Strawberry Rhubarb Baked Oatmeal
It took me over twenty years to like oatmeal. I was traumatized by buckets of steaming mush slopped into bowls at summer camp. Slimy, gooey, and topped with raisins. Raisins? No thank you. I avoided the stuff for the rest of my childhood years.
Then there was that turning point, as there often is with foods you grew up hating and one day give another chance only to discover you enjoy it. Maybe even love it. My turning point was a bowl of oatmeal I had for breakfast on my first morning in Auckland, New Zealand with my sister. It was in a small, unassuming cafe, up a narrow flight of stairs to a second-story space with tiny tables overlooking the street below. I honestly don’t know how we even found the place, and I don’t remember what I ordered. But I remember taking a bite of my sister’s oatmeal. A warm bowl of oats, cooked to order, not slimy or mushy but slightly chewy and topped with fresh fruit.
Now I eat oatmeal for breakfast several days a week. I always cook it on the stovetop, never in the microwave, usually with cinnamon and sliced bananas. I’ve also fallen for no-cook oatmeal, soaked in yogurt and milk in the fridge overnight, mixed with fresh raspberries or diced mango. This baked version is a new favorite. Warm and hearty, still a breeze to put together, but somehow light and perhaps even a bit elegant. You can’t tell me this Strawberry Rhubarb Baked Oatmeal isn’t pretty. Who knew oatmeal could be so lovely?
Of course, the possibilities are endless here, using any fruit you have on hand as the seasons change. This version was an homage to the last of the sweetest Northwest strawberries and tangy rhubarb. I’ll be sad to see them go, but I look forward to plump raspberries and blackberries and juicy peaches. They’ll be just as wonderful in this healthy breakfast treat.
Strawberry Rhubarb Baked Oatmeal
adapted from Super Natural Every Day by Heidi Swanson
Ingredients:
- 2 cups rolled oats
- 1/2 cup sliced almonds, divided
- 1 tsp baking powder
- 3/4 tsp cinnamon
- 1/2 tsp salt
- 1 cup nonfat milk (or whatever you have on hand)
- 1 cup buttermilk
- 1/4 cup honey
- 1 egg
- 1 tsp vanilla
- 1 pint fresh strawberries, hulled and halved
- 1 cup (about 3 slender stalks) rhubarb, chopped
Directions:
- Preheat the oven to 375°F. Lightly grease a 9×13-inch baking dish.

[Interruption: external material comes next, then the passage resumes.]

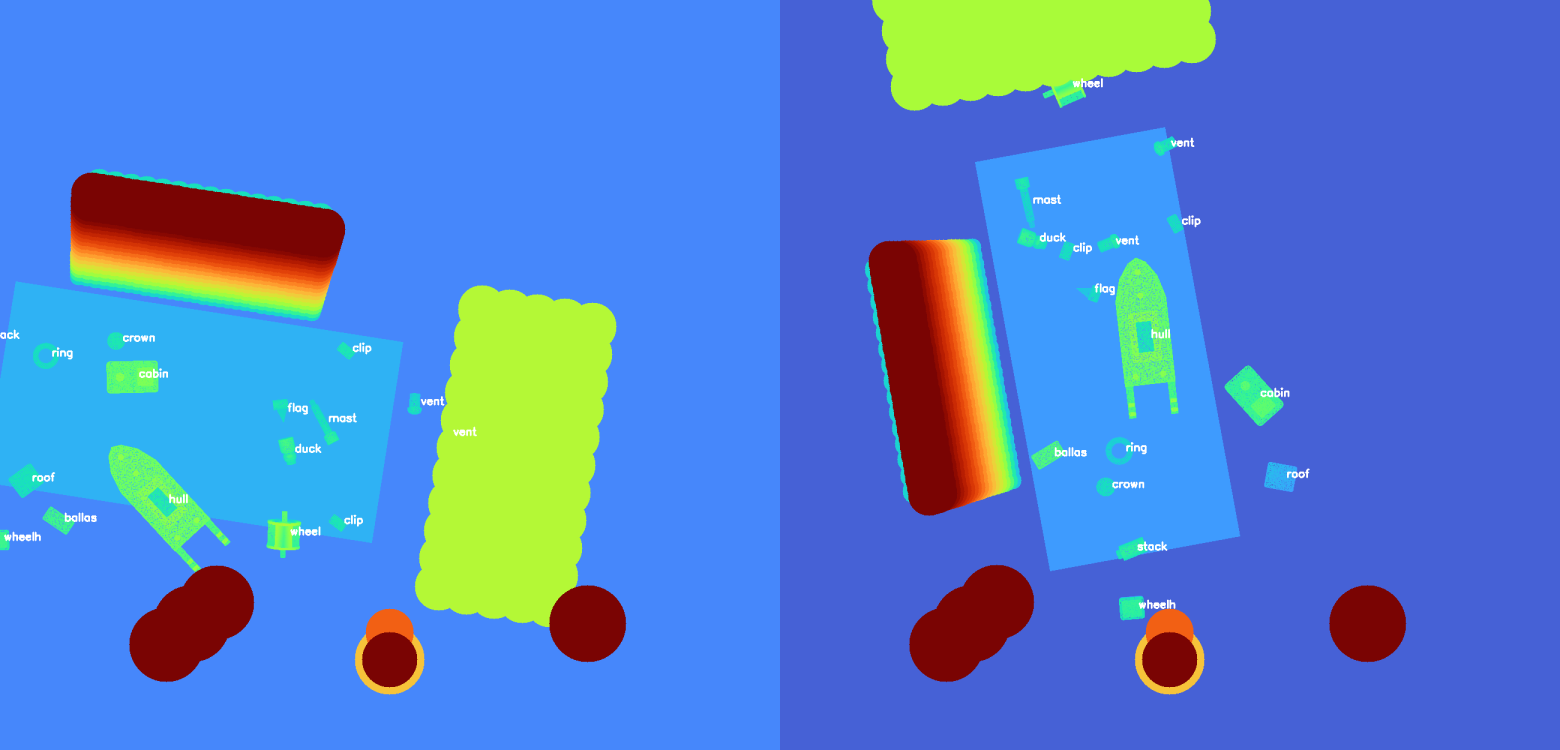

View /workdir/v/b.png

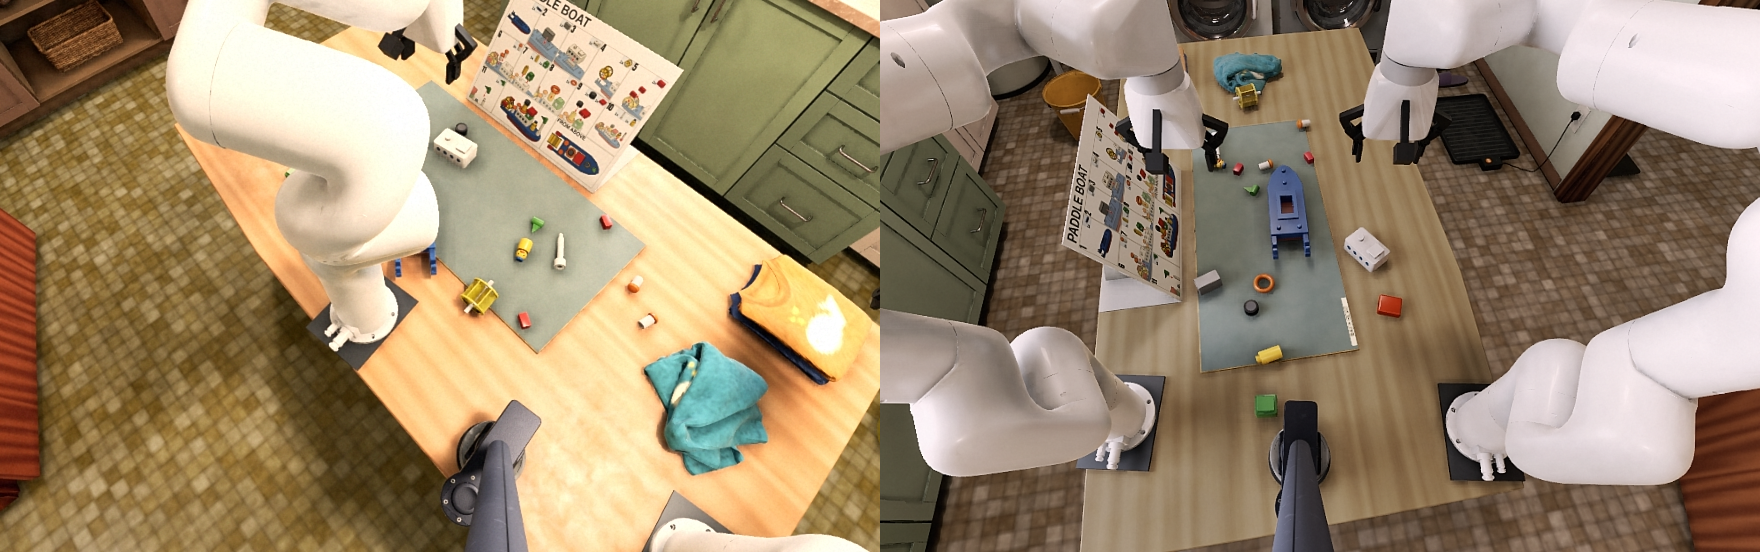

- In a bowl, combine the oats, half the almonds, baking powder, cinnamon and salt.
- In another bowl, whisk together the milk, buttermilk, honey, egg, and vanilla.
- Scatter the rhubarb and half the strawberries over the bottom of the baking dish. Spread the oat mixture evenly over top, then pour the milk mixture over. Shake the pan gently to move the liquid through the oats.
- Place the remaining berries over top and sprinkle with the remaining almonds.
- Bake until lightly golden and set, about 25 minutes. Serve warm with a drizzle of honey or syrup. Enjoy!







That looks delicious. I think it could make an oatmeal lover out of anyone
Wow this looks so delicious!
I also grew up not liking oatmeal. I think a lot of it had to do with working at a nursing home, and having to feed people oatmeal. Not very pleasant.
This looks absolutely delicious though! It’s probably time to give oatmeal another try.
YUM – grab the pan and a fork and go!
It is pretty! This is such a great dish to whip up for a house full of guests.. I bet it made the kitchen smell amaaaazing
That looks great. I adore oatmeal and raisins, particularly with a little cinnamon. Don’t baked strawberries look really pretty? They have such a depth of colour.
me want to eat!!
Looks great … never thought to try anything like this with fresh fruit.
I also thought oatmeal was gross and goopy while I was growing up, but now that I know how to properly cook it, I totally love it. Baked oatmeal is one of my favourites, and this strawberry rhubarb combo looks amazing! Thanks for the recipe.